La pensée de Heller revêt très-volontiers la forme de lied (1). Beaucoup de ses pièces, quel que soit le nom qu'il a cru devoir leur donner, sont bien des lieder dans le sens le plus élevé. Cette forme, tout allemande, est une des plus heureuses qu'on ait imaginées en dehors des formes classiques; c'est un cadre de proportions modestes, mais dans lequel des artistes de génie comme Schubert, Mendelssohn et Schumann ont souvent renfermé tout un drame. L'œuvre 73 de Heller est bien intéressante à ce titre : rien de plus suave que son Chant du berceau, de plus dramatique que son Chant du soldat et de plus vigoureux que le Chant du chasseur. Ces trois petits poëmes sont exquis.

Heller peint volontiers la chasse.
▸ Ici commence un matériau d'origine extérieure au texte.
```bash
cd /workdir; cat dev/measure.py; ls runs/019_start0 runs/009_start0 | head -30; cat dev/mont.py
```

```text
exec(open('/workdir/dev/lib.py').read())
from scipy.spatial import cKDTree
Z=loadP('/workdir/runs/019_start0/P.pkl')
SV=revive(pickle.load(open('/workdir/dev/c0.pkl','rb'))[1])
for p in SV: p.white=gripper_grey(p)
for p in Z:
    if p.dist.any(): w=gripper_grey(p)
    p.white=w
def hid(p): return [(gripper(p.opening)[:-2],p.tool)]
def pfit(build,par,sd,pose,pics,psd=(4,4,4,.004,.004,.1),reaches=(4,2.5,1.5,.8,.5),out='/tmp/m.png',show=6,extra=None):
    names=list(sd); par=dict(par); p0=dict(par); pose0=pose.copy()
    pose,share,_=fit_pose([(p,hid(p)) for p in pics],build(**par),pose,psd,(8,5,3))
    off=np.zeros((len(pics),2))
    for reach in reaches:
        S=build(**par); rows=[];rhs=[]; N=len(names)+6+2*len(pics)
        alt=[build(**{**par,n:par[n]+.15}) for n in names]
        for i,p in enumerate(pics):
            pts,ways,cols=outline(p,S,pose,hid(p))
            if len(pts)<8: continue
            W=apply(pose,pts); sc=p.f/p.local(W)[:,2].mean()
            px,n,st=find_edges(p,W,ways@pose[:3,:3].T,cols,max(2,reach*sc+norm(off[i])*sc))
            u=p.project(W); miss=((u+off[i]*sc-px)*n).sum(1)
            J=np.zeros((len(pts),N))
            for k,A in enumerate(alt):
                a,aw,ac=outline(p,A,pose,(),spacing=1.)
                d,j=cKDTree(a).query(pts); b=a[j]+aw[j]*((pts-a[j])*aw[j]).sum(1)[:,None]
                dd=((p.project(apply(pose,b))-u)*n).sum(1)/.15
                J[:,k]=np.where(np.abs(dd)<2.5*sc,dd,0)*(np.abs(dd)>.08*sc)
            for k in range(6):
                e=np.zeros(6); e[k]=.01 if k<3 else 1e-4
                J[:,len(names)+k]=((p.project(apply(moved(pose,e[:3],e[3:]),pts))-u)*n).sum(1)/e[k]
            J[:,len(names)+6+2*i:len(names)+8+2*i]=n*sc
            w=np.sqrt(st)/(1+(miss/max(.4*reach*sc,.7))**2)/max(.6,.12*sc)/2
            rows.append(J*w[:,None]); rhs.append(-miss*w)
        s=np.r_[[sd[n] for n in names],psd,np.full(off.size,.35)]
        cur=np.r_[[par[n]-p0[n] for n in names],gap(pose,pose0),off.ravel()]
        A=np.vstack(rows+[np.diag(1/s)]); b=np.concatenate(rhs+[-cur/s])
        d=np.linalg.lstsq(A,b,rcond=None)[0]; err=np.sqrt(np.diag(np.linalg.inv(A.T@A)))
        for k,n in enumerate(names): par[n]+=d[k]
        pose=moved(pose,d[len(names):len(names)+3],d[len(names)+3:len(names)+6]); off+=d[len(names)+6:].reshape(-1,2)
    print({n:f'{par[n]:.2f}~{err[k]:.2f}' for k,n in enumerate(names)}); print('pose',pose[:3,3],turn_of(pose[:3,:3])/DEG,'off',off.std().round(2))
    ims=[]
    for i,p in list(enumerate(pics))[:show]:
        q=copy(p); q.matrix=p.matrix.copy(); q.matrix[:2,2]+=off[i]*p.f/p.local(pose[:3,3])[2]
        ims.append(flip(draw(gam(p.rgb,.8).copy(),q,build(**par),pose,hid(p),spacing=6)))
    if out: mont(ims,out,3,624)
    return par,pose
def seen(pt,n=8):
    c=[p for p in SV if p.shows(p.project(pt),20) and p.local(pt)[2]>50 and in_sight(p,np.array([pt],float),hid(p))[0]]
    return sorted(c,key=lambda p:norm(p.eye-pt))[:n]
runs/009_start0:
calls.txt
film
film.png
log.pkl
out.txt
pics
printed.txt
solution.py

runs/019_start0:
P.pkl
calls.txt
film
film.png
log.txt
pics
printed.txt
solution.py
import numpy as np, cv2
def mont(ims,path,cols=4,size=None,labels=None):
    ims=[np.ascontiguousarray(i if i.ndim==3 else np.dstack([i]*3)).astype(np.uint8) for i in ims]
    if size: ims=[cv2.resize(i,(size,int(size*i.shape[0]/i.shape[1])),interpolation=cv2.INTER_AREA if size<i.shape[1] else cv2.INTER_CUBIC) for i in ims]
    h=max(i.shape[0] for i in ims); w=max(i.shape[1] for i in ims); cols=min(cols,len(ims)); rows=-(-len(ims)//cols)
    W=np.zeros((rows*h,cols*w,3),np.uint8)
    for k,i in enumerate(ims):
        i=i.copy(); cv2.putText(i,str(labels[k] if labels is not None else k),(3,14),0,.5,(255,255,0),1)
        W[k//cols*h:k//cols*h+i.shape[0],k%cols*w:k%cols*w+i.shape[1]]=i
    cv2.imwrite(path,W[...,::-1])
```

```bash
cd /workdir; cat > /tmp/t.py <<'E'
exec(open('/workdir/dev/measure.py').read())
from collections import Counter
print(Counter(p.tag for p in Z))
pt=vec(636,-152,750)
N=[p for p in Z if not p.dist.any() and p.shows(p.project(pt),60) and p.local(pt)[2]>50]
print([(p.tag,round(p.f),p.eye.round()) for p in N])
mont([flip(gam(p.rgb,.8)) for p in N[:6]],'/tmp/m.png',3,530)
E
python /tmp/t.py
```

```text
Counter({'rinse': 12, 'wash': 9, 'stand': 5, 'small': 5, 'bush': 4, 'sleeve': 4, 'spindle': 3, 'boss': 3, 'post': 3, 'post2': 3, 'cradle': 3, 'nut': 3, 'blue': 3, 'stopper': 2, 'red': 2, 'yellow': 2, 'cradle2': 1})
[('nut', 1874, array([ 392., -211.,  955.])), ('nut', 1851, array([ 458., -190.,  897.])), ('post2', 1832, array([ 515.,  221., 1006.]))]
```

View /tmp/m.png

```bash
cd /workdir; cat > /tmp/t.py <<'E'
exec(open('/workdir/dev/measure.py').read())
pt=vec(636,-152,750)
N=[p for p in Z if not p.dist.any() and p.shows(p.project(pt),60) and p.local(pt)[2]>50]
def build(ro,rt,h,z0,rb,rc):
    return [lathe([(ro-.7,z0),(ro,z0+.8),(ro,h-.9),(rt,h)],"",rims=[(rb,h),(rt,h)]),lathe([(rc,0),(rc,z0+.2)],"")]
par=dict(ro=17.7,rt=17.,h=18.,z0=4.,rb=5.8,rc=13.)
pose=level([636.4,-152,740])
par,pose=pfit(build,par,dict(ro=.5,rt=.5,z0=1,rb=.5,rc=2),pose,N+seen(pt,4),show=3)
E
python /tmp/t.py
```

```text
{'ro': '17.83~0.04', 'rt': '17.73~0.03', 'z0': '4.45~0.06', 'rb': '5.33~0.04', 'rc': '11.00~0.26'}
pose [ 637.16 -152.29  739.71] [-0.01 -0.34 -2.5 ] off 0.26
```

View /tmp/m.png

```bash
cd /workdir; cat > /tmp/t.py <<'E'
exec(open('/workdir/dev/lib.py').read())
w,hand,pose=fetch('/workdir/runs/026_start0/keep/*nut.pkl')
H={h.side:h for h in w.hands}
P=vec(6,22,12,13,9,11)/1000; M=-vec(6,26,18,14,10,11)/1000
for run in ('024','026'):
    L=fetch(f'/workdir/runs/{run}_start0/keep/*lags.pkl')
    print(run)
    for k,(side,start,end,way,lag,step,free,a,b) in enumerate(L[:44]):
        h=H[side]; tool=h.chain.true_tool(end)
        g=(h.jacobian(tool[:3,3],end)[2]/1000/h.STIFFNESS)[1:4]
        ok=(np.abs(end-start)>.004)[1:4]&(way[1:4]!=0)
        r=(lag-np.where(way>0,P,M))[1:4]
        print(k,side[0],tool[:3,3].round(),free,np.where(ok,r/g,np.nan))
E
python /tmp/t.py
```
Dans ses Bois, il n'a eu garde d'y manquer; il a écrit un morceau de chasse (op. 102) et enfin la Chasse, étude caractéristique (op. 29). Ce morceau remarquable a été, pour ainsi dire, la première pièce de Heller que le 'public ait appréciée et adoptée. Pendant longtemps les amateurs, les artistes même ne connaissaient que la Chasse, le reste passait inaperçu. Même encore certaines personnes ne se doutent pas qu'à côté de la Chasse, il y a une montagne de belle et charmante musique, où l'auteur a mis tout son cœur, déployé les plus rares qualités inventives, la sensibilité la plus exquise. Heller est l'auteur de la Chasse, comme autrefois, en France, Schuberth était l'auteur de la Sérénade. On ne saurait

(1) Heller a écrit dans sa jeunesse une cinquantaine de lieder qui n'ont jamais été publiés, ni en Allemagne ni en France.